Соломон – перекошенный в оскале рот, вспухшие вены на лбу – из последних сил утопил пальцы в глазницах своего палача. Брызнула кровь, и хватка разжалась. Но к этому моменту под ногами медиатора уже не было земли – вернее, она была далеко внизу. Тело полетело ей навстречу, и единственное, что ведьмы успели сделать, – это сцепить руки между собой и сгрудиться у подножия скалы в том месте, куда через секунду упал Соломон.
София зажала рот. Женщины кричали и тут же теряли сознание от боли в переломанных руках. Девушка подняла взгляд на вершину горы – там было пусто. Нападавший исчез.
– Уходите немедленно. – Бледная большеглазая Валерия впихнула в дрожащие пальцы Софии музыкальную шкатулку, провернула несколько раз ключик завода. – Они сейчас не станут разбирать, кто виноват. Могут решить, что это вы его привели.
– Куда бежать? – почти прокричала Саския. – Лифта больше нет!
– Вдоль гряды, к воде. Там будет портал, пожарный выход. Его не видно, но он перенесет вас обратно в город. Или за город. Не знаю. Подальше отсюда. Бегите. И выбросьте шкатулку на той стороне, пока не рванула!

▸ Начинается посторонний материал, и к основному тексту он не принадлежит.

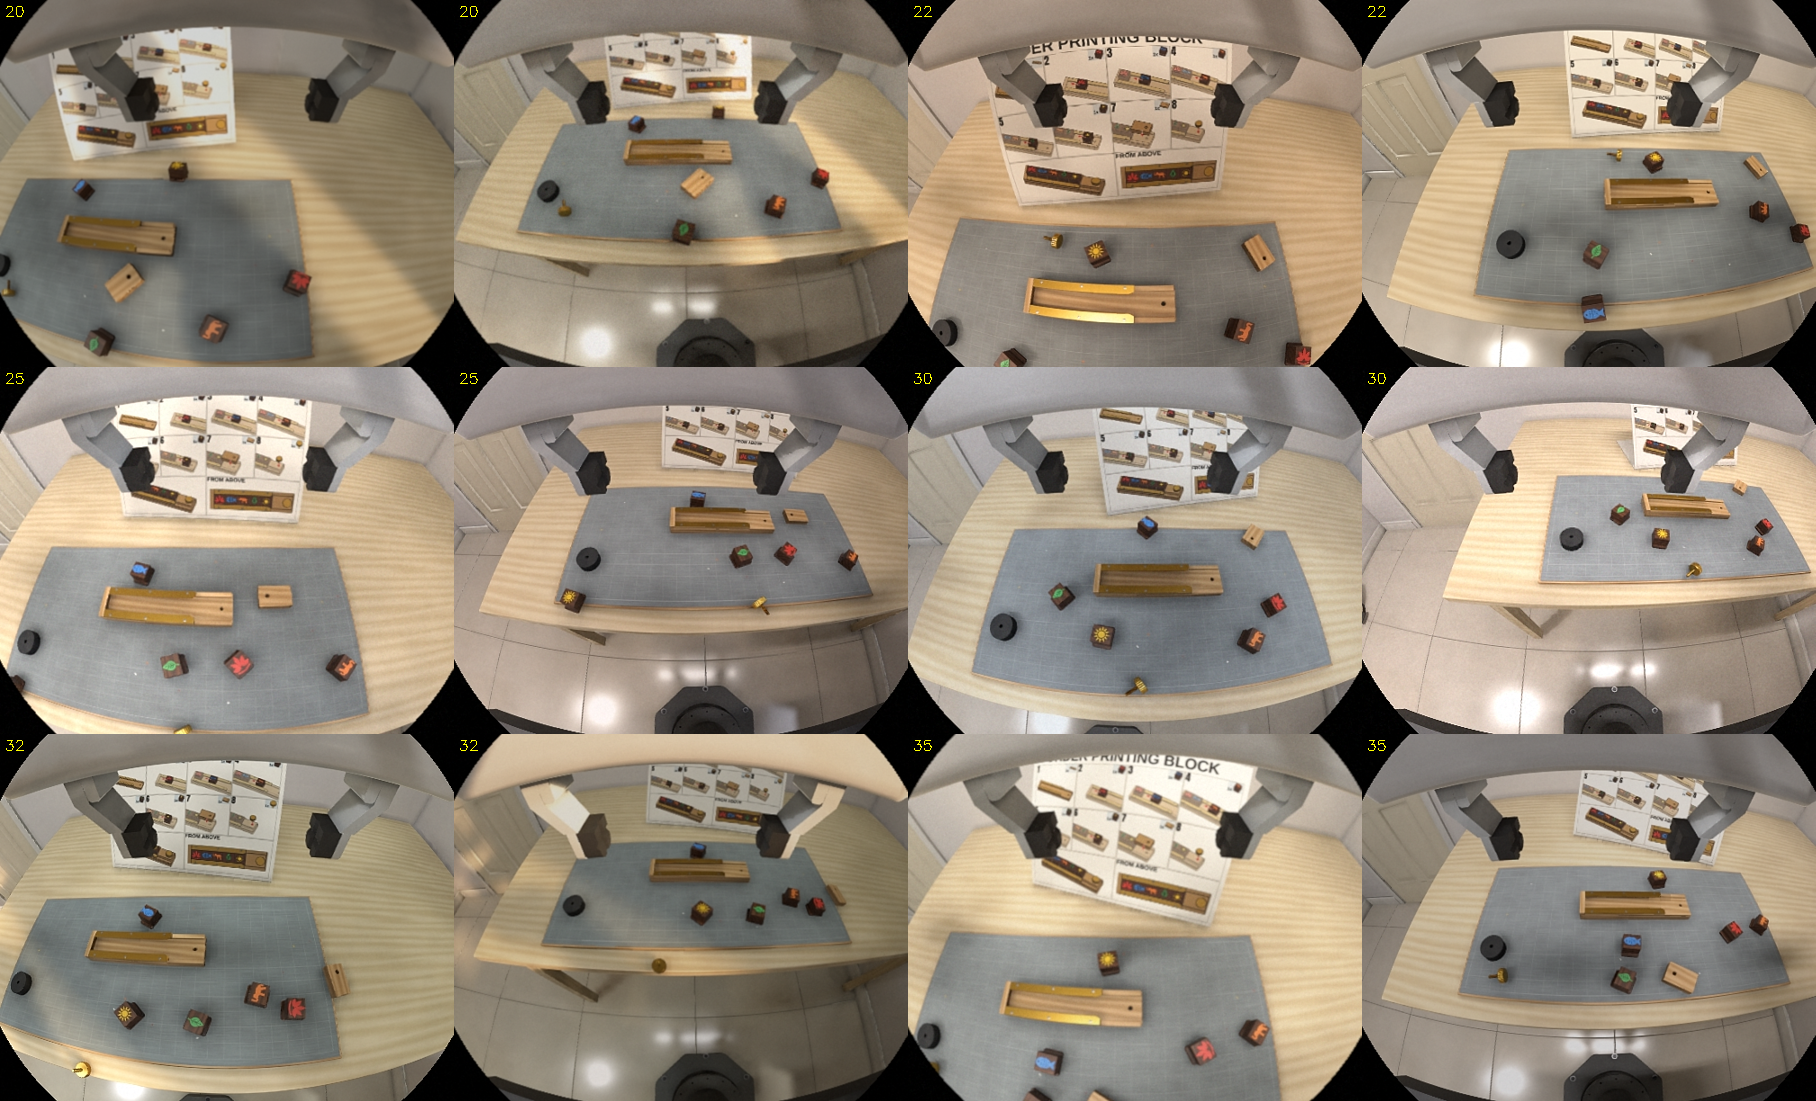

Подстегиваемые спинным мышечным страхом и стремительным крещендо из шкатулки, девушки бросились к воде. Там, где галька была влажной от недавно откатившейся волны, они стали замедляться, потому что ничего не происходило, а бежать уже было некуда – только в закипающий прибой, но в этот момент мир вокруг них полыхнул белым, и вот под ногами был асфальт, над ними – холодная октябрьская ночь, а мимо с воем проносились бьющие дальним светом машины.
София швырнула шкатулку подальше в придорожные кусты. Призрачный оркестр дрогнул, музыка захлебнулась и смолкла.
– Ноги успела промочить. – Саския тяжело дышала, согнувшись, уперев руки в колени. – На хрена делать аварийный выход так близко к воде?
Холодный воздух обжигал горло и легкие, каждый выдох вылетал облачком пара и тут же рассеивался в ночи. София поняла, что оставила на пляже куртку, – и сейчас это было важнее, чем то, что заодно с курткой она, кажется, лишилась и какой-то части себя. И да, в кроссовках хлюпала вода.
– Надо поймать попутку. Хотя мы с тобой смахиваем на двух шлюшек, которых выкинул на трасе дальнобойщик.
Саския распрямилась и вытянула руку с поднятым вверх большим пальцем. Ее лицо стало белым в свете приближающихся фар. В кустах раздался взрыв.